2017 ha sido el año de la infección nacionalista, pero lo que yo recordaré son mis lecturas. Miro atrás y me vienen los autores, no los fantoches de nuestra minihistoria. La lección –navideña en este día– es que no hay que dejarse comer por la actualidad. Uno debe intervenir en la política lo más civilizatoriamente que pueda; pero ha de preservar, como pedía Montaigne, su cuartito privado. La consigna sigue siendo: no embrutecerse.

El autor de mi año ha sido Andrés Trapiello, porque en 2017 he leído los seis tomos de su diario que me faltaban. En total eran veinte y en diciembre ha salido el nuevo, Mundo es (ed. Pre-Textos), con el que he vuelto a ponerme al día. He leído también su ensayo Los nietos del Cid, sobre la generación del 98 (¡tan actual de repente, para nuestra desgracia!), su libro de poemas Rama desnuda y dos novelas suyas con componente político, El buque fantasma (sobre la militancia de izquierdas en las postrimerías del franquismo) y Ayer no más (sobre las heridas de la guerra civil y las contradicciones de la memoria histórica).

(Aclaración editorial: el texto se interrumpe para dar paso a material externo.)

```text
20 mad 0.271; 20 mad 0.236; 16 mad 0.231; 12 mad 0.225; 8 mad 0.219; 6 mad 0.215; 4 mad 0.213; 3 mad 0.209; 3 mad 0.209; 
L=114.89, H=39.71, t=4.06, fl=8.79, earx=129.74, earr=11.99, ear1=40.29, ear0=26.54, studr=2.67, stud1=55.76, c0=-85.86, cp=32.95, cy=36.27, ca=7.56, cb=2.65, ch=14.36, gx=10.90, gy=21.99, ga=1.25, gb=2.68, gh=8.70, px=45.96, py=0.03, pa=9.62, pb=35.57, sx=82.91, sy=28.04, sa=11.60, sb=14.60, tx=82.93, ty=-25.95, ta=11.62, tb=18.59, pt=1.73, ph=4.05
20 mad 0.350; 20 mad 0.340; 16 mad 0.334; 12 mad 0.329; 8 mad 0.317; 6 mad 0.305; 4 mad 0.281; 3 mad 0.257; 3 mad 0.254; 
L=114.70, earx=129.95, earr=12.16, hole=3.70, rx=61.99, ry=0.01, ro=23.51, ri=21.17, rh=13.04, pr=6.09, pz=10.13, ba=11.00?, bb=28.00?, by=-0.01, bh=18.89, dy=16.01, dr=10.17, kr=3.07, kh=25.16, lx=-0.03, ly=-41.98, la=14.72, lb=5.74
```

El Salón de pasos perdidos, título general de la “novela en marcha” que son sus diarios, está de cumpleaños además, porque el primer tomo corresponde a 1987. Yo me lo compré cuando se publicó, en 1990, y me gustó. Hice lo mismo con los siguientes. Pero en algún momento empecé a pensar que eran demasiado extensos y que el autor tendría que haberlos podado un poco... Esta petulancia mía, que tiene relación con la indolencia lectora que me ha aquejado muchas veces, me escandaliza ahora: porque ya está claro que una de las virtudes de la obra es la extensión. Ha habido un salto cuantitativo que ha tensado, o aquilatado, la calidad que siempre tuvieron cada una de sus líneas. Es una obra monumental en la que la monumentalidad no ahoga, porque cada detalle está mimado y está vivo.

Me hace gracia cuando se le acusa de realista o costumbrista, porque hay más imaginación en el modo en que nos cuenta la realidad –con soltura cervantina–que en las tediosas imaginaciones programáticas de nuestros imaginativos oficiales. Por ejemplo, en esta visión de Mundo es durante la visita a un hospital: “Desde los ventanales de la cafetería la sierra del Guadarrama, las estribaciones de la Casa de Campo, el tumulto de las nubes, yendo y viniendo por el aire en sus camillas, con las sábanas colgando”. En este tomo hace chanzas sobre el realismo mágico, a propósito del homenaje a García Márquez en Cartagena de Indias en su ochenta aniversario (aunque hasta a Gabo lo salva al final, cuando lo ve bailando tras las pompas). Lo que hay en el diario de Trapiello no es realismo mágico, sino la maravilla de lo real.

Sus lectores sabemos que va a quedar, y cuando nos exaltamos pensamos que es lo único que va a quedar de la literatura de este tiempo. Lo cual no estaría mal, porque en esos libros está este tiempo –y el tiempo– al completo. En el Salón de pasos perdidos nada se pierde: es una obra concebida para el rescate de todo. Y lo logra con una limpieza, una frescura y una libertad tales que todo parece nuevo.